Répliquer en ligne les habitudes de l’organisation de la vie de bureau et le management traditionnel, cela peut vite tourner au cauchemar. La surveillance à distance (notamment avec ces logiciels qui permettent de faire des captures d’écran de ses collaborateurs/collaboratrices pour vérifier qu’ils/elles sont bien au travail) est plus aliénante encore que la surveillance en présentiel. La « réunionite » en ligne, avec un son dégradé et la solitude de l’écran, est plus pénible que la réunionite du bureau. Les chaînes de validation par la hiérarchie pour faire avancer un dossier peuvent aboutir à des délais plus longs encore quand on peut pas mettre à profit l’horizontalité d’un espace physique partagé. Et la rigidité des processus, quant au choix des outils à utiliser pour le travail à distance, par exemple, peut devenir plus insupportable quand on voudrait pouvoir continuer à travailler efficacement à la maison.

En bref, le modèle artisanal du ménagement semble très pertinent pour donner des perspectives nouvelles au management. La notion d’artisanat qui repose sur l’autonomie, la responsabilité et la créativité, semble particulièrement adaptée aux contraintes de la vie des télétravailleurs. Elle offre des précieuses pistes de réflexion pour les managers d’aujourd’hui. A certains égards, la crise que nous traversons pourrait accélérer la transition d’un management « industriel » à un « ménagement » artisanal.

« La crise que nous traversons pourrait accélérer la transition d’un management « industriel » à un « ménagement » artisanal. »

Enfin, il ne faut pas oublier que beaucoup des travailleurs/travailleuses d’aujourd’hui continuent leur activité avec des enfants à la maison. En mêlant les sphères de l’intime et du professionnel, la famille et le travail, le confinement rend visibles des sujets qui auraient toujours dû l’être : la garde des enfants, leur éducation, l’équilibre entre la vie privée et la vie professionnelle, les conditions de vie domestique, la solitude et la santé mentale sont des sujets essentiels pour les entreprises. Pour le « management », ils restent souvent tabou (on préfère souvent ne pas parler de sa vie privée, de ses responsabilités parentales ou des tâches ménagères à son manager). Pour le « ménagement », en revanche, ces sujets sont enfin mis sur la table.
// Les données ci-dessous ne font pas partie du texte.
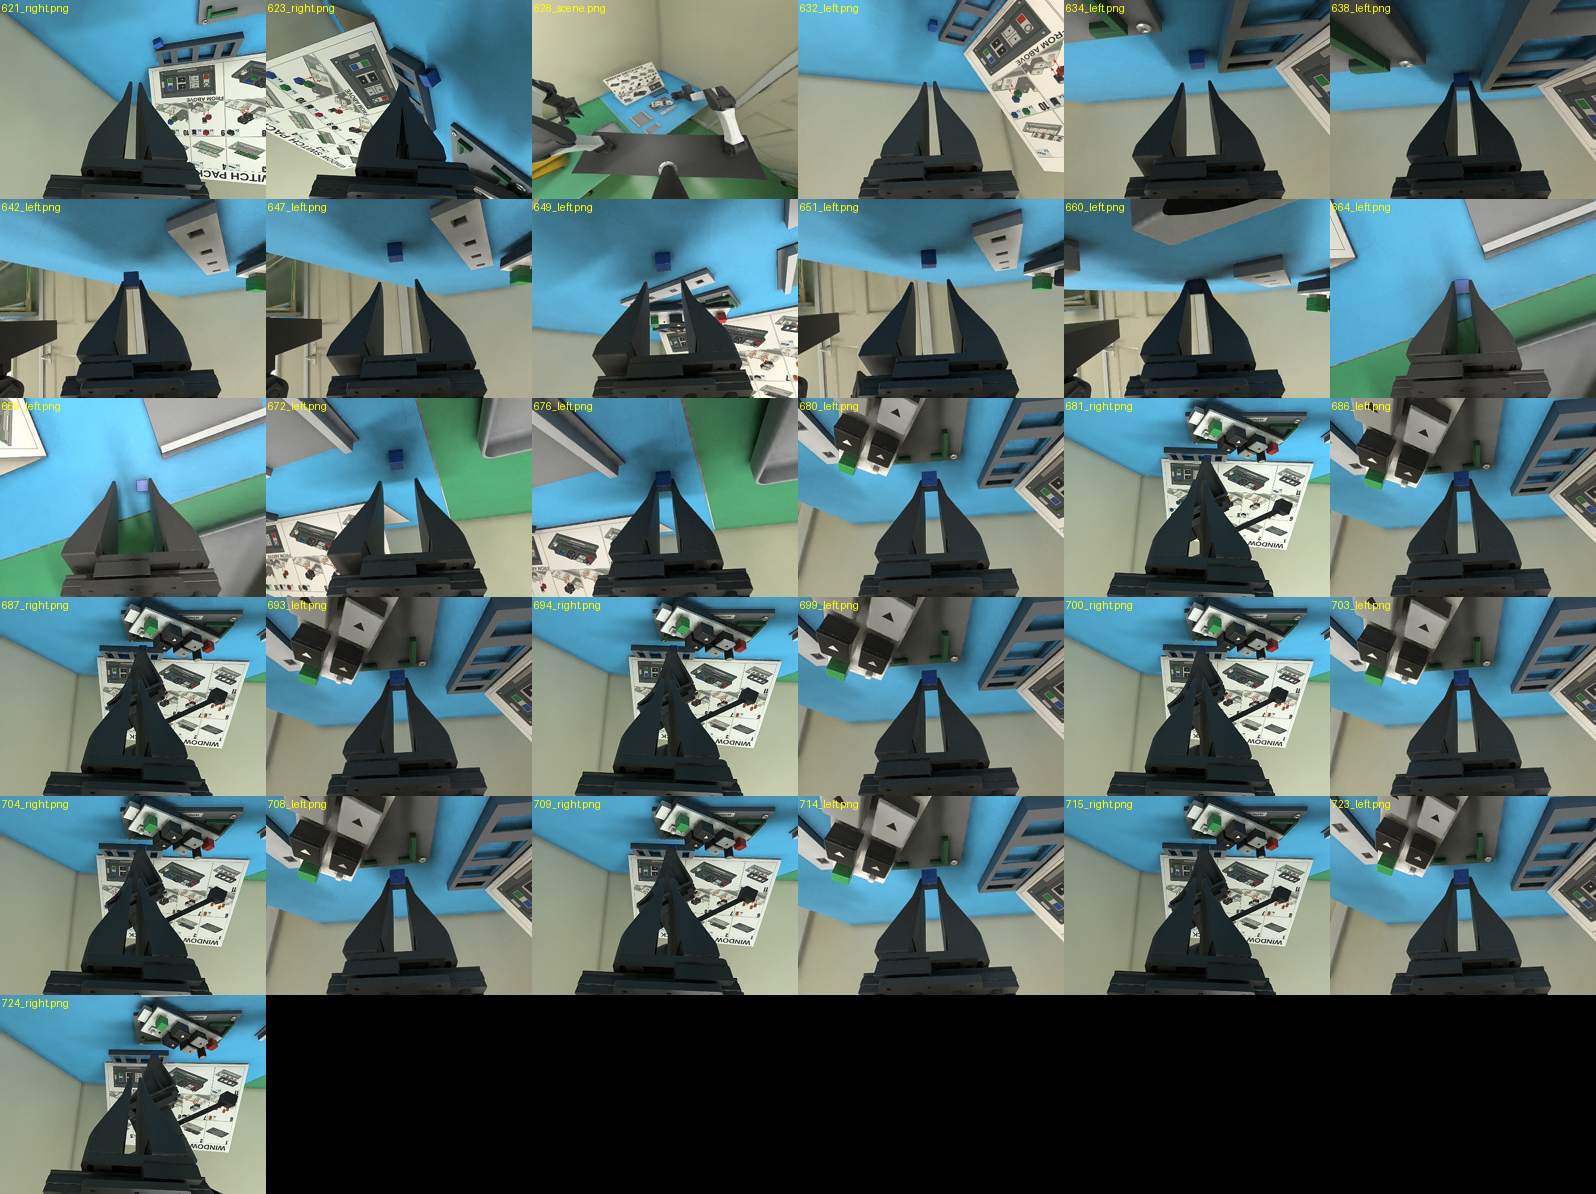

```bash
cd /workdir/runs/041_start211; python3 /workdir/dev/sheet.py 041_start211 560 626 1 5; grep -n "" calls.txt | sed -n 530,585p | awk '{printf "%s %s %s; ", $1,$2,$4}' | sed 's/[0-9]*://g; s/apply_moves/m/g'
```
« Le confinement rend visibles des sujets qui auraient toujours dû l’être : la garde des enfants, leur éducation (…) la solitude et la santé mentale. »

Bien « ménager » ses collaborateurs / collaboratrices, c’est prendre en compte leurs contraintes personnelles, leur offrir la plus grande flexibilité possible dans l’organisation de leur travail, travailler avec son équipe de manière asynchrone (pas en étant tous connectés sur Zoom en permanence). C’est aussi leur laisser plus d’autonomie dans l’organisation de leur travail, notamment, dans le choix des outils. Je veux être optimiste sur les traces positives que laissera sur le management cette période de crise exceptionnelle. Nous ne pouvons qu’y gagner en empathie.